On May 21, 2020, FERC reversed, on rehearing, an earlier determination from October 2017 that the Commission has the authority to require the Midcontinent Independent System Operator, Inc. (“MISO”) to revise its Transmission, Energy and Operating Reserve Markets Tariff (“Tariff”) to include refund commitments by non-public utility transmission owning members. FERC found that although it has authority to review non-public utility rates included in jurisdictional rates (such as MISO’s), it was neither necessary nor appropriate to impose the refund commitment contemplated on non-public transmission owners in MISO. FERC also dismissed, as moot, MISO’s compliance filing submitted in response to the October 2017 Order, and terminated various related proceedings.
Federal Power Act (“FPA”) Section 201(f) exempts certain non-public utility entities from regulation under FPA Part II unless a provision makes express reference to them. However, FERC explained in its rehearing order that when a non-public utility becomes a transmission-owning member of a regional transmission organization (“RTO”) or independent system operator (“ISO”), and its revenue requirement becomes a component of the RTO’s/ISO’s jurisdictional rate, FERC has jurisdiction to analyze the non-public utility’s rates, to the extent that those rates affect jurisdictional transactions, to ensure the RTO’s/ISO’s rates remain just and reasonable.
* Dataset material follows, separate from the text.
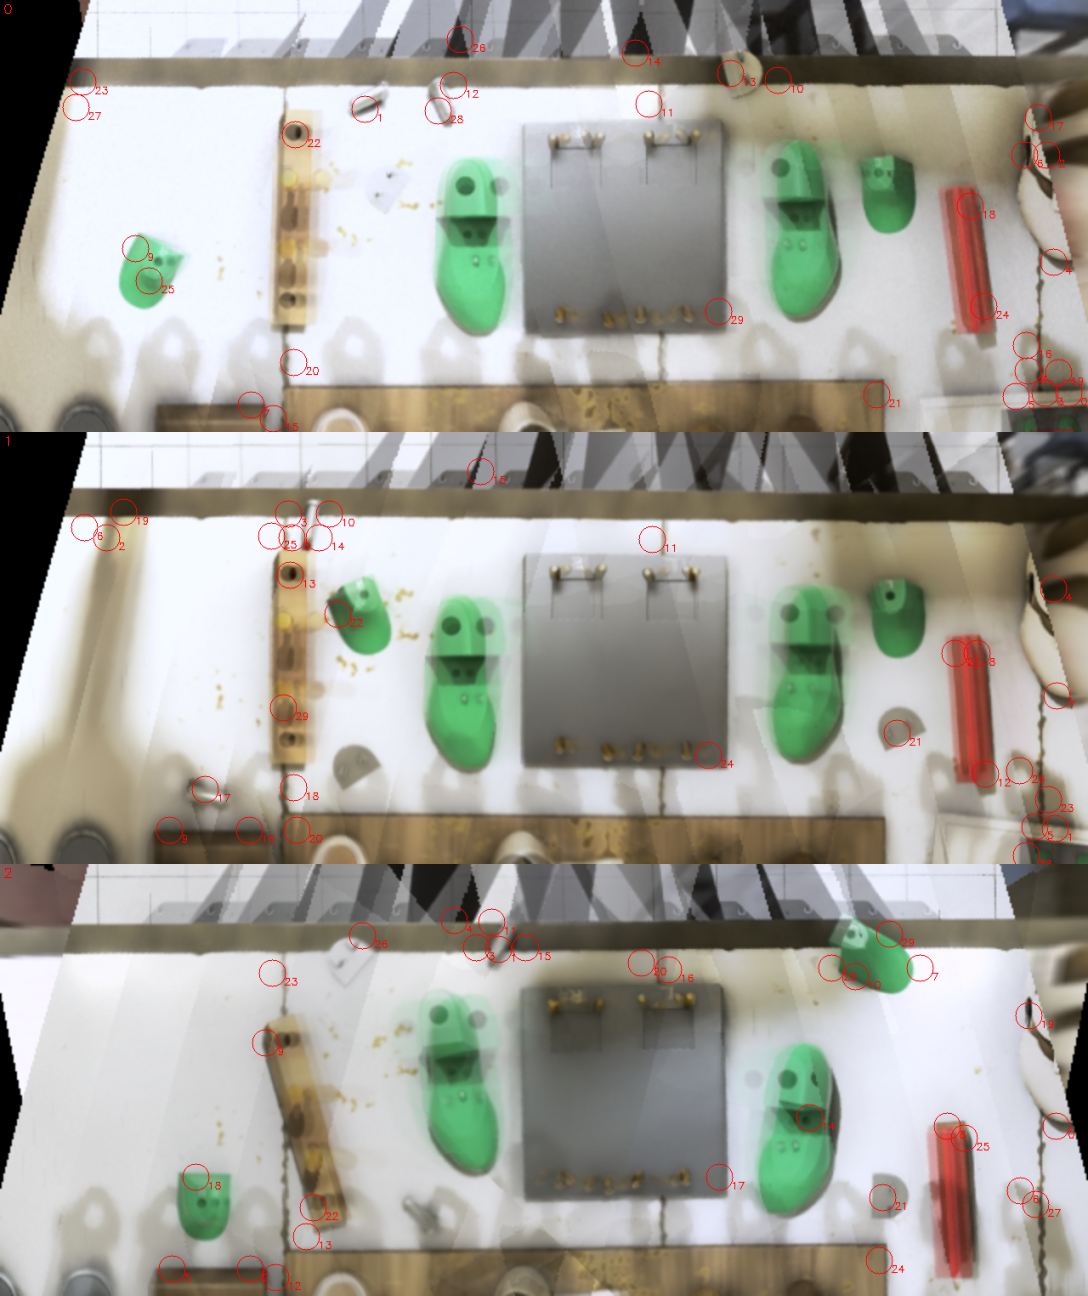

Because FERC generally lacks refund authority over governmental entities and non-public utilities, FERC has established a policy concerning review of RTO/ISO tariff filings, pursuant to which, as described by the United States Court of Appeals for the District Court of Columbia Circuit (“DC Circuit”), FERC “will accept the RTO’s filing of a tariff revision where the non-jurisdictional entity voluntarily agrees to make refunds in the event the Commission determines the rate as filed is not just and reasonable, or the Commission will delay the effective date of the proposed rate while it conducts a section 205 review, unless there is no material issue.”
In February 2015, certain non-public utilities filed a complaint against various MISO Transmission Owners, claiming that such owners’ return on equity (“ROE”) was unjust and unreasonable. Although the ROE concerns were the subject of multiple actions (see May 27, 2020 edition of the WER), as relevant to this issue, in July 2016 FERC opened a separate proceeding under FPA Section 206 to evaluate whether the lack of a general refund commitment by non-public utility MISO transmission owners rendered MISO’s resulting jurisdictional rates unjust and unreasonable. As FERC explained in its July 2016 order, and in the October 2017 Order on rehearing, although FERC applied its policy on non-public utility refund commitments to apply only to the specific proceeding at issue, it was appropriate to extend such a policy prospectively to “the full range of situations in which [non-public utility transmission owners] may receive revenues associated with service provided due to their status as transmission-owning RTO members.” Accordingly, FERC directed MISO to submit a compliance filing demonstrating the necessary refund commitments.
Several non-public utilities and associated groups sought rehearing, arguing that FERC erred in doing indirectly what it is prohibited from doing directly, i.e., requiring MISO to procure a refund commitment by non-public utility transmission owning members that would be unenforceable. Other parties argued that FERC erred by ordering MISO to make a compliance filing without first finding that MISO’s Tariff and governing documents were unjust, unreasonable, and unduly discriminatory, or preferential.
On review, FERC granted rehearing of the October 2017 Order for four reasons:
- the relevant appellate precedent did not compel FERC to require a prospective refund commitment from all non-public utility transmission owners in MISO, as contemplated by the October 2017 Order;
- the D.C. Circuit has recognized that FERC generally does not have authority to require FPA section 201(f) entities to make refunds if they do not voluntarily do so;
- FERC retains authority to approve voluntary contractual refund commitments when RTOs include a non-public utility’s annual transmission revenue requirements in RTO jurisdictional rates; and
- declining to require the refund commitment contemplated in the October 2017 Order is consistent with FERC’s longstanding policy goal of encouraging the participation of non-public utilities in RTOs/ISOs, and appropriately accounts for distinct characteristics of these entities.
Ultimately, FERC also found that the lack of a general prospective refund commitment by non-public utilities did not render MISO’s rates unjust and unreasonable or unduly discriminatory or preferential. Accordingly, FERC granted rehearing, dismissed the relevant proceedings, and dismissed MISO’s compliance filing at moot.